Un’area fluida, anzi liquida come si direbbe oggi, vagamente identificabile con il topos del Centro, ma comunque definibile con alcune parole d’ordine: agenda Draghi innanzitutto, e quindi transizione ecologica ma “adelante con juidicio”; sì ai termovalorizzatori e ai rigassificatori per i prossimi anni, e magari anche una riflessione razionale sul nucleare di ultima generazione. E nessun aumento della tassazione complessiva, sia chiaro, perché non sta scritto neppure nei Vangeli che anche i ricchi devono piangere, figuriamoci poi il ceto medio.

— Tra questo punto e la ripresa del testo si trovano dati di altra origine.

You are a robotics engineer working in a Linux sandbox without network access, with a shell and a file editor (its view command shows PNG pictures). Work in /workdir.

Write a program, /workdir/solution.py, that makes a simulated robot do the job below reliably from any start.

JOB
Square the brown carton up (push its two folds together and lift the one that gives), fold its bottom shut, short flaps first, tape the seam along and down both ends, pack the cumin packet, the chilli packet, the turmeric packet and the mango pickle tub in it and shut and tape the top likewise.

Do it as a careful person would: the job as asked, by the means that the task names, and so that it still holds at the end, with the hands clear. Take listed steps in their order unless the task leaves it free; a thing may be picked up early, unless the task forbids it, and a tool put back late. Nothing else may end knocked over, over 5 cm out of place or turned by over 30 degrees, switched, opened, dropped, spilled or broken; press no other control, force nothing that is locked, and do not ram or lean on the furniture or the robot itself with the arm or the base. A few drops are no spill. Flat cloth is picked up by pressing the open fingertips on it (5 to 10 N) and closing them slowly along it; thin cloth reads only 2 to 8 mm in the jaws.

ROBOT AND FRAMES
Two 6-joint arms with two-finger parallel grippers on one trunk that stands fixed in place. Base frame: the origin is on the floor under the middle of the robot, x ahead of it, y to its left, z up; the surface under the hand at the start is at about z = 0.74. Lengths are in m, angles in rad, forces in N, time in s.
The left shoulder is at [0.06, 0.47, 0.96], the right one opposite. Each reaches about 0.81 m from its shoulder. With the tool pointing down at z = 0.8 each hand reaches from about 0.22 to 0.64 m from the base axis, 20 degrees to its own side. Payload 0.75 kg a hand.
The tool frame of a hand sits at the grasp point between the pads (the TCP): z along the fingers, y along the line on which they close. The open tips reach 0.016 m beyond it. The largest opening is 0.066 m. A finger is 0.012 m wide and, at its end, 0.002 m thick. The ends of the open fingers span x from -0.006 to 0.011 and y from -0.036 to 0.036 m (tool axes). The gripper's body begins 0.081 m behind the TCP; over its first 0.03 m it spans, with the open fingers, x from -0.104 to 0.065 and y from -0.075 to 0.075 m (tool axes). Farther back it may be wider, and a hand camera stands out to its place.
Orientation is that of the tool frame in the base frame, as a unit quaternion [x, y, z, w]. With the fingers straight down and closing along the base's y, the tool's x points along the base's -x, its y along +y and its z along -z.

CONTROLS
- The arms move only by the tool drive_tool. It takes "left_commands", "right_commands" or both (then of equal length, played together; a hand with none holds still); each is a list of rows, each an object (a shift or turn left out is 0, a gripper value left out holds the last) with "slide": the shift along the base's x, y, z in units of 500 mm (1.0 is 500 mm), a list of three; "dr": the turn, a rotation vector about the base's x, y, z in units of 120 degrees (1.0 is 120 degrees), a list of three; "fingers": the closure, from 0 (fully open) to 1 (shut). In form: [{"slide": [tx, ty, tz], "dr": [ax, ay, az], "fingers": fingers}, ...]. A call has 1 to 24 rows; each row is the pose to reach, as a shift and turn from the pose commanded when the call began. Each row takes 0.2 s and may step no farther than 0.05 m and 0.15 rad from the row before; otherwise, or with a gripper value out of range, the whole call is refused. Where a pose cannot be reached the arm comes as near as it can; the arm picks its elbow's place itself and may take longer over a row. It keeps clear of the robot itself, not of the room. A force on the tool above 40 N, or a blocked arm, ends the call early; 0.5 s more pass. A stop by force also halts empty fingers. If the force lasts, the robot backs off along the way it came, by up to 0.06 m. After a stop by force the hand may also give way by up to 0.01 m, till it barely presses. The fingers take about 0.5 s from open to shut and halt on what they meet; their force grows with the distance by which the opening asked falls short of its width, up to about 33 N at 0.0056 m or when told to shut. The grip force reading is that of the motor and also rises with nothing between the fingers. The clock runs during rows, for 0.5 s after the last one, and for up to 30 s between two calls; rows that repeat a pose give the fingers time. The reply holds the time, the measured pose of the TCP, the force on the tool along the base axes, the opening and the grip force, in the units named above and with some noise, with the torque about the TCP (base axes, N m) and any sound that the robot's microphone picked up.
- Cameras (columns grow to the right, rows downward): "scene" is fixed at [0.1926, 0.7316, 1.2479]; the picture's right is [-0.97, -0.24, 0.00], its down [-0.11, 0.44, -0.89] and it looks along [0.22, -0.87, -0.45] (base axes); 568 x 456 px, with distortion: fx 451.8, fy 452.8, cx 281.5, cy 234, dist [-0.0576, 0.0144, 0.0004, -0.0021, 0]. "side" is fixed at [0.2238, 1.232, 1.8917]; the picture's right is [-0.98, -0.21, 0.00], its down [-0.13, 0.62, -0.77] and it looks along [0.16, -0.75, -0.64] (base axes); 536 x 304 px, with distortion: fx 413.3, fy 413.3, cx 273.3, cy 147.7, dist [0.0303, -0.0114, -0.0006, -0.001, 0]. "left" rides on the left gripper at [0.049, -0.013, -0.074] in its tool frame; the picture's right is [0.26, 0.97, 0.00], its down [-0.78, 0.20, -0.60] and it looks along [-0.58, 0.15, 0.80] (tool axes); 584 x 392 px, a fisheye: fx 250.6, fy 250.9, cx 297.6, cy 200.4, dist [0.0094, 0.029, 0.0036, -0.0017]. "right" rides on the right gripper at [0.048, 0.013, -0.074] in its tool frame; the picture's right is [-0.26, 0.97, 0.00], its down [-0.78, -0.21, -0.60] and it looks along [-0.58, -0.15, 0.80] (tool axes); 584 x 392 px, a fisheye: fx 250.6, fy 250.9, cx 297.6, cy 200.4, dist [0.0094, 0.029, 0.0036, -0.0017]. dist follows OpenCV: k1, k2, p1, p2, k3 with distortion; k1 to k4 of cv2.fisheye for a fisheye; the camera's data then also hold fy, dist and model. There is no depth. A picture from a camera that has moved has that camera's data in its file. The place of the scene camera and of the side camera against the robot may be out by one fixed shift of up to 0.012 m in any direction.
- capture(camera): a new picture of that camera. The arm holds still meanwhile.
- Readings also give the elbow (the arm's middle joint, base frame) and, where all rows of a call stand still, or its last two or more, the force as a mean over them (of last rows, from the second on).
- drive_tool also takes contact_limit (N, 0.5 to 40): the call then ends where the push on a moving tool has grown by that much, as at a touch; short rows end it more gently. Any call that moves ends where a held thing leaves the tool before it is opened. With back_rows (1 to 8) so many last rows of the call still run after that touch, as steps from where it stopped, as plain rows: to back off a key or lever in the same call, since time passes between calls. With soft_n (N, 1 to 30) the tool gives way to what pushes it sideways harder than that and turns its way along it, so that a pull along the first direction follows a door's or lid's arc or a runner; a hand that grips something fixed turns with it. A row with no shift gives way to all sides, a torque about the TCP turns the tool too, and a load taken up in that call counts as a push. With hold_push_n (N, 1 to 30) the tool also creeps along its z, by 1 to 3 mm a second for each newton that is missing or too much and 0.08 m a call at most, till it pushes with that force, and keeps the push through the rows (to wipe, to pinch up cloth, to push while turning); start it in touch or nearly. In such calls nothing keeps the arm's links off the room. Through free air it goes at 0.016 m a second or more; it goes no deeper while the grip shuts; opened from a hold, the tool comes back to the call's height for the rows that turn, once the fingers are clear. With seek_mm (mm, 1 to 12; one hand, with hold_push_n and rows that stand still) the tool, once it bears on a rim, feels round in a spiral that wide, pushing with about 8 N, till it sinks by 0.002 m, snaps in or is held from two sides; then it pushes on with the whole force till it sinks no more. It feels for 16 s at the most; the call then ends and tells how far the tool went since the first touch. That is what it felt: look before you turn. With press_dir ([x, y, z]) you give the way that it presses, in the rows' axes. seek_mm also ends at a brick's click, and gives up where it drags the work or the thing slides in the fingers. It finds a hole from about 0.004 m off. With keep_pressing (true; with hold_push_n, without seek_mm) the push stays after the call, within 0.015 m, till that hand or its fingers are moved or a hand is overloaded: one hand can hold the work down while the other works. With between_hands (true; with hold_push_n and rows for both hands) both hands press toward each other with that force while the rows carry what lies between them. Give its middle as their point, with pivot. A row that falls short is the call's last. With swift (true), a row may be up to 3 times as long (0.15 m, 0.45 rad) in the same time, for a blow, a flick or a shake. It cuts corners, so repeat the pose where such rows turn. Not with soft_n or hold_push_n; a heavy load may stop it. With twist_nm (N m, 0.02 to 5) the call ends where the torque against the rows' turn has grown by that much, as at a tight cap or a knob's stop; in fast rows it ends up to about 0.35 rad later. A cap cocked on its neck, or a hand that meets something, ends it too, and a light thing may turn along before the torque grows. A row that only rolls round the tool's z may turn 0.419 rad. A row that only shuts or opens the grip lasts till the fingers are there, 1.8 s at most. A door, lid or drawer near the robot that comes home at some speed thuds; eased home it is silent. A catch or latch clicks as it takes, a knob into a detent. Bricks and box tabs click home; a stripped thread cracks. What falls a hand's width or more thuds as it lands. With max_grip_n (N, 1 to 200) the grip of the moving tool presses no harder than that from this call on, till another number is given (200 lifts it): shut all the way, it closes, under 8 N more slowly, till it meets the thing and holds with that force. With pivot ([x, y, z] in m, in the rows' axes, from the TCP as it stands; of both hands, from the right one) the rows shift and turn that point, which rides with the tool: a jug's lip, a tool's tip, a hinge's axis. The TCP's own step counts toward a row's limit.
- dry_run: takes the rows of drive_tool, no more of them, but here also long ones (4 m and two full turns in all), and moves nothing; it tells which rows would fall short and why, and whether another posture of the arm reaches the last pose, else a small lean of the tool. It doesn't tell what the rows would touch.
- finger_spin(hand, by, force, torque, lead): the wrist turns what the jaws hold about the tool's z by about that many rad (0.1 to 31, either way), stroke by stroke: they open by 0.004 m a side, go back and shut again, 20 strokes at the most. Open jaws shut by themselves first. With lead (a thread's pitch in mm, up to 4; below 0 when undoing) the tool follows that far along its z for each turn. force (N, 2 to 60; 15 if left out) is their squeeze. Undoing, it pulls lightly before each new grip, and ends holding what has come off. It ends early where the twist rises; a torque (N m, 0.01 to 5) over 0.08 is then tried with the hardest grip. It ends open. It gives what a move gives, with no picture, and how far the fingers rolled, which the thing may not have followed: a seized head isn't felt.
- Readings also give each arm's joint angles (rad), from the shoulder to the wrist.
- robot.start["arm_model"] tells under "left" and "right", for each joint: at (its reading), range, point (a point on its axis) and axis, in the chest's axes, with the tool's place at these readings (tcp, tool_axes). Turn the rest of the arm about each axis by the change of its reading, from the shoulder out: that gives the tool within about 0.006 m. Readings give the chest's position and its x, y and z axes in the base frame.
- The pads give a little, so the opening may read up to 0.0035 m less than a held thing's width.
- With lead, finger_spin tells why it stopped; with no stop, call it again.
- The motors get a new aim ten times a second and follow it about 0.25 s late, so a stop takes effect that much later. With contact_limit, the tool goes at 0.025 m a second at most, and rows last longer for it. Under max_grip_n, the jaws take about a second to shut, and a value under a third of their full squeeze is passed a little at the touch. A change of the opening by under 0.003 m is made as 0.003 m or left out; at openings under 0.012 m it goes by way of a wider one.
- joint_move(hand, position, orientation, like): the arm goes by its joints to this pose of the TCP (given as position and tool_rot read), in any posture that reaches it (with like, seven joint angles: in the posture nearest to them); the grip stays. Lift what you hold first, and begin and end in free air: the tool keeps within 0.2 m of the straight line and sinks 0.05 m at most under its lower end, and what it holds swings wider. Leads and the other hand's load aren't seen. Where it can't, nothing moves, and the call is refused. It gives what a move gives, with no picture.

Non ci convinceva, dunque, la riedizione dell’Ulivo voluta da Enrico Letta, imbarcando la sinistra radicale, che ha votato quasi sempre contro i provvedimenti del governo Draghi, e i transfughi dimaiani del M5S, trasformisti al massimo livello e ideatori del reddito di cittadinanza (ve lo ricordate Di Maio sul balcone ai tempi dell’abolizione della povertà?).
Questo, fino a pochi giorni fa, Carlo Calenda lo aveva detto e ridetto e, siccome “scripta manent”, basta andarsi a leggere le sue dichiarazioni; per capire che poi gli è bastato l’incontro del 2 agosto con Letta e i vertici del PD per rimangiarsi tutto quanto. E far ritorno nella Casa madre: la sinistracentro o il centrosinistra o l’Ulivo o il campo largo, che sono tutti sinonimi, termini equivalenti per significare che niente è cambiato in Italia: perché le ammucchiate pre-elettorali per sconfiggere la Destra neofascista ( o viceversa la Sinistra marxista) ci riportano indietro di trent’anni (come ha giustamente scritto Giancarlo Magni su SR).
E il nostro terzo polo riformista e liberal-democratico che fine fa? A guardare realisticamente la situazione, verrebbe da dire: va a farsi benedire al camposanto. Per cui non ci resta che piangere. Anzi, non ci resta che Matteo Renzi.
Luigi
Congratulazioni a Roberto Riviello per la chiara e precisa analisi dei fatti narrati a proposito degli eventi tristi accaduti nelle ultime settimane nella politica italiana.
Il senatore Matteo Renzi: unico politico ancora lucido e lungimirante.